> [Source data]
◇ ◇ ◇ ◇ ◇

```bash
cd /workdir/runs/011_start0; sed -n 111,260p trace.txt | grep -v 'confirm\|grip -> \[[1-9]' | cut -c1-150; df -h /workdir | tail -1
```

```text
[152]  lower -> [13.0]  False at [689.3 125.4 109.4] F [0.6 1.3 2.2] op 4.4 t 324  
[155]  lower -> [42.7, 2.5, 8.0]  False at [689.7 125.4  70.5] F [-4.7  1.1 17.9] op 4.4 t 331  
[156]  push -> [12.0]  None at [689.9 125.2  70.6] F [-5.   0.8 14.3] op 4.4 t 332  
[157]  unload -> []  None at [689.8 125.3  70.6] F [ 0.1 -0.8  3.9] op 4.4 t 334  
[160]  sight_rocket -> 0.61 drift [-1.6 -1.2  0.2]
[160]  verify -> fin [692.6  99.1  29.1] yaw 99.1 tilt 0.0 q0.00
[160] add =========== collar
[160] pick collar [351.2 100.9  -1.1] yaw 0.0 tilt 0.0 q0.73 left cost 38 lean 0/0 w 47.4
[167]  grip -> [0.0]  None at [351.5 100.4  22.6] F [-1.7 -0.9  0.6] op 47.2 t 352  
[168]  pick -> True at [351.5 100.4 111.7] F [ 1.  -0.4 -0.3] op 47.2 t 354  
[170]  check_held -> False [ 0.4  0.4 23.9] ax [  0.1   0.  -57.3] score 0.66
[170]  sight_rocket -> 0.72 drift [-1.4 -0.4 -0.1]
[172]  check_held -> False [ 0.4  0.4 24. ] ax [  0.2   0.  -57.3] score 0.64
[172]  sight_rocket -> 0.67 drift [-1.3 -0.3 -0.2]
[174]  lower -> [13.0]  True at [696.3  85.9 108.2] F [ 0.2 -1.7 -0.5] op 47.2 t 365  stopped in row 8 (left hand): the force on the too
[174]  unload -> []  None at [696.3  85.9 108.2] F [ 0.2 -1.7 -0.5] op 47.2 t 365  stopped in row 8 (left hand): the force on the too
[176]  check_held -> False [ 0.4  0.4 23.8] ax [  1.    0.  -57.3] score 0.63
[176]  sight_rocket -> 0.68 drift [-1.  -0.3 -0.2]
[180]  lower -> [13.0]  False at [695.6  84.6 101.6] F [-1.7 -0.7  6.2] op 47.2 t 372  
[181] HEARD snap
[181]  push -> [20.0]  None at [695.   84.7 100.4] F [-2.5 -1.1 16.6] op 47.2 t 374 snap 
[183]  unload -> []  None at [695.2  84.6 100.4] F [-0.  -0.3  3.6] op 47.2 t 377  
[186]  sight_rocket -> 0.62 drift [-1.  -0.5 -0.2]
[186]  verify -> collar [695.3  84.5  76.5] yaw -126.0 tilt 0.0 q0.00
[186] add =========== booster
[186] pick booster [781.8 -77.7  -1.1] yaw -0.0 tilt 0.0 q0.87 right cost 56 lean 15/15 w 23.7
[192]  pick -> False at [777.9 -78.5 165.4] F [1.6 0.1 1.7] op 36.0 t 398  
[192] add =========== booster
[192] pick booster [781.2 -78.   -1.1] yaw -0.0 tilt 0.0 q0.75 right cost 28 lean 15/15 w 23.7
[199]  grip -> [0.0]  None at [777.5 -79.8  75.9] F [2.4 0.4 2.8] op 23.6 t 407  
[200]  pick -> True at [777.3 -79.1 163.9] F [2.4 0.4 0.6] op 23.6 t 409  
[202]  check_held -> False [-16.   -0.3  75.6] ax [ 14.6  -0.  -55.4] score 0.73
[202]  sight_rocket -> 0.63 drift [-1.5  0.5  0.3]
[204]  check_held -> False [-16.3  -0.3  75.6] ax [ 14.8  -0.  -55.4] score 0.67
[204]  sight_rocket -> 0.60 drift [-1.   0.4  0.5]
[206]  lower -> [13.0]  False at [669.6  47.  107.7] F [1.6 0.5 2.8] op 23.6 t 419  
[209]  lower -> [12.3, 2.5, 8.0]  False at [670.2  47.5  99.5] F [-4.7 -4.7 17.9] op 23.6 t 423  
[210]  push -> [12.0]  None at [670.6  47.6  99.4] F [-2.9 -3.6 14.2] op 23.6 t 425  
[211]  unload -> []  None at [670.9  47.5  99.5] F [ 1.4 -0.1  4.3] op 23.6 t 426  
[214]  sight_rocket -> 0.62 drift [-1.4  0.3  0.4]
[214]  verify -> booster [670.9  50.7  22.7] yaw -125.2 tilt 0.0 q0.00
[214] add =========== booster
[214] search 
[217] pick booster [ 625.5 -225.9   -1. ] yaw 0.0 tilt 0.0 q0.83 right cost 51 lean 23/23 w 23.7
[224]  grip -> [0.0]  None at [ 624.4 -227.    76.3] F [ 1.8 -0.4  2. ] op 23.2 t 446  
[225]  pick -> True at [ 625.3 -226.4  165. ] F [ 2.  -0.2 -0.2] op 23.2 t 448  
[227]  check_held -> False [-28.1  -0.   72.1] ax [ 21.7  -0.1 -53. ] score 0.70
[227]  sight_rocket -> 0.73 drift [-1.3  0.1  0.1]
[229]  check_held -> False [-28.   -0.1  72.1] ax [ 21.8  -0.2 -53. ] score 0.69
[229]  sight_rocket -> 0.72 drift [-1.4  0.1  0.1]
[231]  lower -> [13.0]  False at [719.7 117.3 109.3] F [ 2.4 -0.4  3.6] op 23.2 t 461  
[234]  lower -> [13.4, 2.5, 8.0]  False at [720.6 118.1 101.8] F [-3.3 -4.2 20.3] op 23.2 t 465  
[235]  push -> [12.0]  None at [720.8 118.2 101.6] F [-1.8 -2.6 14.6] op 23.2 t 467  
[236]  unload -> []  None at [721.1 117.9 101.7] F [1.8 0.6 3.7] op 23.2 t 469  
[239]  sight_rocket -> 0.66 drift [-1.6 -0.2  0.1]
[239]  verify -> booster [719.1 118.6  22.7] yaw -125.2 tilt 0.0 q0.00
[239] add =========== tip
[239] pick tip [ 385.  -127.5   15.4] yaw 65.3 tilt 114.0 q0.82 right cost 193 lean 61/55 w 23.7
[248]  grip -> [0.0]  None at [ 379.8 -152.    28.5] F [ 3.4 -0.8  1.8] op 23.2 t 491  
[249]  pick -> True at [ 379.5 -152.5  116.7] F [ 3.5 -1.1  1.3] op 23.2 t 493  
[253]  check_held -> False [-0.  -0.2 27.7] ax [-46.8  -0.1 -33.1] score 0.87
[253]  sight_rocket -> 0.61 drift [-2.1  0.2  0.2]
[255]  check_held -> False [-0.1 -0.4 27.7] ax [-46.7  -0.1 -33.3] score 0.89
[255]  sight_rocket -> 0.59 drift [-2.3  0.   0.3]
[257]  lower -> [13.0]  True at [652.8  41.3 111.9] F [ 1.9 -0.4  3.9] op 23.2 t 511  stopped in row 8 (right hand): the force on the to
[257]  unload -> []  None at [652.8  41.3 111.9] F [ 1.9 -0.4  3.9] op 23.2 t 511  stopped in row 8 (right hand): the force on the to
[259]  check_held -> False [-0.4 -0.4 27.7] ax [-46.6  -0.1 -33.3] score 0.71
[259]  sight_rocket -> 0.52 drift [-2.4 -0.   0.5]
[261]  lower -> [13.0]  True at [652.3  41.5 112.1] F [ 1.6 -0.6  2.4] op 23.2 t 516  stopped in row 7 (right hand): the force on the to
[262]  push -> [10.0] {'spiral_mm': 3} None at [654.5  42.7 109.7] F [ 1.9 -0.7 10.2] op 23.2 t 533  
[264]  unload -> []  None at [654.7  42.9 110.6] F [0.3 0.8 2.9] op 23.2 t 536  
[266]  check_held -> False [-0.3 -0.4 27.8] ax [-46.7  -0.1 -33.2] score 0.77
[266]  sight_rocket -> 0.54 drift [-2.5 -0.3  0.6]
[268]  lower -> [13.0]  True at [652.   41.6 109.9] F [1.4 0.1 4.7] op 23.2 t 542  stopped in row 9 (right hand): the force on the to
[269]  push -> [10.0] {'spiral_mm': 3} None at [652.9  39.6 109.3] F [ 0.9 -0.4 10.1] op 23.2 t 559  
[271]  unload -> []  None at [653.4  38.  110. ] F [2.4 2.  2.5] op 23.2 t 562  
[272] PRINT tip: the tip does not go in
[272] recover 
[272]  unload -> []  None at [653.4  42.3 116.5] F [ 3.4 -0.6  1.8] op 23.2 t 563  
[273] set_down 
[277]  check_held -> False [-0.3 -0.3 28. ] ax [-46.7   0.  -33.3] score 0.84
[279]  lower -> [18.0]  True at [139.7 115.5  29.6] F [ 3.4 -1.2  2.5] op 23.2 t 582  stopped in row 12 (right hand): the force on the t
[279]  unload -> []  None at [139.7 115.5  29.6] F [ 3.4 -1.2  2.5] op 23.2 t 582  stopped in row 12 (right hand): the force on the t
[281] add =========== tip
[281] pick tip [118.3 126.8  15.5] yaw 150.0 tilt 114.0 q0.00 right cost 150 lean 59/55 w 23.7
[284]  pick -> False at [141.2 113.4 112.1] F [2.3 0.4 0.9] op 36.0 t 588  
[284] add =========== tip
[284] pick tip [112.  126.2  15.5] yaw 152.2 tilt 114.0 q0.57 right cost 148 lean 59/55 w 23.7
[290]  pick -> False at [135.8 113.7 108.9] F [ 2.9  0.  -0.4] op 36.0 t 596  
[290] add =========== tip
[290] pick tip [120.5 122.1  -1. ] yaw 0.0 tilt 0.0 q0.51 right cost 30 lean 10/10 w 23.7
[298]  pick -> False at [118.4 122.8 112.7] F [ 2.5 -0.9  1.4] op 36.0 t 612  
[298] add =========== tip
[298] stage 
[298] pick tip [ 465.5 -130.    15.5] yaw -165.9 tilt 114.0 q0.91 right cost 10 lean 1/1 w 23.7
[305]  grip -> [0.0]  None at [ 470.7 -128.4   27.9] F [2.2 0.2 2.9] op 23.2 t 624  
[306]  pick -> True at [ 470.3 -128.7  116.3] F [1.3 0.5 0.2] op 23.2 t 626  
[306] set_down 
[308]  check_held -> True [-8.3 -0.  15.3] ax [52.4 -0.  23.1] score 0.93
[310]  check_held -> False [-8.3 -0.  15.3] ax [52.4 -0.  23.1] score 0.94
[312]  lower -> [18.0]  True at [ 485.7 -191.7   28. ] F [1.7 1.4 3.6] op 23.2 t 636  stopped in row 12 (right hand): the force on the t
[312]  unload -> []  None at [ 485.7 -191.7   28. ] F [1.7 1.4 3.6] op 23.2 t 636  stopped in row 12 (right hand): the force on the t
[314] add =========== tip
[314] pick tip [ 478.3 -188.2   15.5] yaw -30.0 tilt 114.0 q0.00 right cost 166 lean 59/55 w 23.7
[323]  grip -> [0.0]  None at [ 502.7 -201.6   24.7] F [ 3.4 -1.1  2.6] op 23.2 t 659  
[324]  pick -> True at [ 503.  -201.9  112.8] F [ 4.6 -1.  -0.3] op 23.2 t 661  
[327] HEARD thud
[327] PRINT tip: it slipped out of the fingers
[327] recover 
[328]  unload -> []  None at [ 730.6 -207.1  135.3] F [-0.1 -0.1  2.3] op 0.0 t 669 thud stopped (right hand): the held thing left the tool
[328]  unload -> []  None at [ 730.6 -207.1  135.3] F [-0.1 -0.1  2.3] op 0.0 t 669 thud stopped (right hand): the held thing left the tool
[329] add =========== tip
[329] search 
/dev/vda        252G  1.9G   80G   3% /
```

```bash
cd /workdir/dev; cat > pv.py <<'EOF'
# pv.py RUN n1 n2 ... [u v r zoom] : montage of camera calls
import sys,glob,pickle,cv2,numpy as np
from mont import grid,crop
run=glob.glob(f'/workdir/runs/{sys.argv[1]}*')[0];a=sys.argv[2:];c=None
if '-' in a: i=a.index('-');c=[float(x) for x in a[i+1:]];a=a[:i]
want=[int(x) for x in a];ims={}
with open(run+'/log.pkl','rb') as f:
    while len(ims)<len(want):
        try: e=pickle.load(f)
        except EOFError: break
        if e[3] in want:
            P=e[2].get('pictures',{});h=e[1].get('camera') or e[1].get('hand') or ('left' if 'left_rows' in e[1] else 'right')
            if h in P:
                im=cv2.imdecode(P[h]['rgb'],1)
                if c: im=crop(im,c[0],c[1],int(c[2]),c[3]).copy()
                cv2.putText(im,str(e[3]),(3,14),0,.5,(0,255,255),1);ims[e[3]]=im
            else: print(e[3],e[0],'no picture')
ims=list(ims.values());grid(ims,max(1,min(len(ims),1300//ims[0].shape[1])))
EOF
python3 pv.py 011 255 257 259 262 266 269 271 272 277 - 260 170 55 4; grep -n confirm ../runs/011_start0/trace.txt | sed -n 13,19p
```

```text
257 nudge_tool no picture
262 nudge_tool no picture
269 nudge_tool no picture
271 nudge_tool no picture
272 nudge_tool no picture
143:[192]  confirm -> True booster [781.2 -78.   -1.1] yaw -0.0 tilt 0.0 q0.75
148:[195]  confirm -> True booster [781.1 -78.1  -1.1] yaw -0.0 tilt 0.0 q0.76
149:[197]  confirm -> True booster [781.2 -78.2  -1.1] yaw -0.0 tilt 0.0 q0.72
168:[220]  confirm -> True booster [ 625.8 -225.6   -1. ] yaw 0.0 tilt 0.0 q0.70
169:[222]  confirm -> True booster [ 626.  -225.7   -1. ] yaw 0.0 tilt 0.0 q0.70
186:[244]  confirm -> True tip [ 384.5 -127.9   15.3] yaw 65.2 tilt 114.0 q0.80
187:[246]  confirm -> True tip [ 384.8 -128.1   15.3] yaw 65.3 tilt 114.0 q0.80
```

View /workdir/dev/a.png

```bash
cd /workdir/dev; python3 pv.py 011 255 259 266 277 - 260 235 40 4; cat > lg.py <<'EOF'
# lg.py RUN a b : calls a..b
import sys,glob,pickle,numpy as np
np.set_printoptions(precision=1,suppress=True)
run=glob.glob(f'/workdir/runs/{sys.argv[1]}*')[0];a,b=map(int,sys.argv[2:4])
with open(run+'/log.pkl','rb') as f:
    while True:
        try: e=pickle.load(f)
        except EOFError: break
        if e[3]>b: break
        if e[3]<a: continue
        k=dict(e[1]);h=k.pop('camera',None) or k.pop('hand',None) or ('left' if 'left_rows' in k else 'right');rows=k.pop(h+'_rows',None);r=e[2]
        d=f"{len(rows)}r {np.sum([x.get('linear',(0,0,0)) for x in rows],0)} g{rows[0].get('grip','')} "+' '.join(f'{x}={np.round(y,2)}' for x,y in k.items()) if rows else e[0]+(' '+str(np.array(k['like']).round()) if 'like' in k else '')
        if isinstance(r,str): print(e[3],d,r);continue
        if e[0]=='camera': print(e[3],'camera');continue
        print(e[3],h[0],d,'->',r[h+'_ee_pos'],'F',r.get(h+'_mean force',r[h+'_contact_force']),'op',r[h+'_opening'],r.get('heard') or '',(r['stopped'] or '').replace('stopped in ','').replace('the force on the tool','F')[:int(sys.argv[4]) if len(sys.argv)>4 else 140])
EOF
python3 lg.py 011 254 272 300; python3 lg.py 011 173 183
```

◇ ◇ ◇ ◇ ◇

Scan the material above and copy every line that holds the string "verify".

[160]  verify -> fin [692.6  99.1  29.1] yaw 99.1 tilt 0.0 q0.00
[186]  verify -> collar [695.3  84.5  76.5] yaw -126.0 tilt 0.0 q0.00
[214]  verify -> booster [670.9  50.7  22.7] yaw -125.2 tilt 0.0 q0.00
[239]  verify -> booster [719.1 118.6  22.7] yaw -125.2 tilt 0.0 q0.00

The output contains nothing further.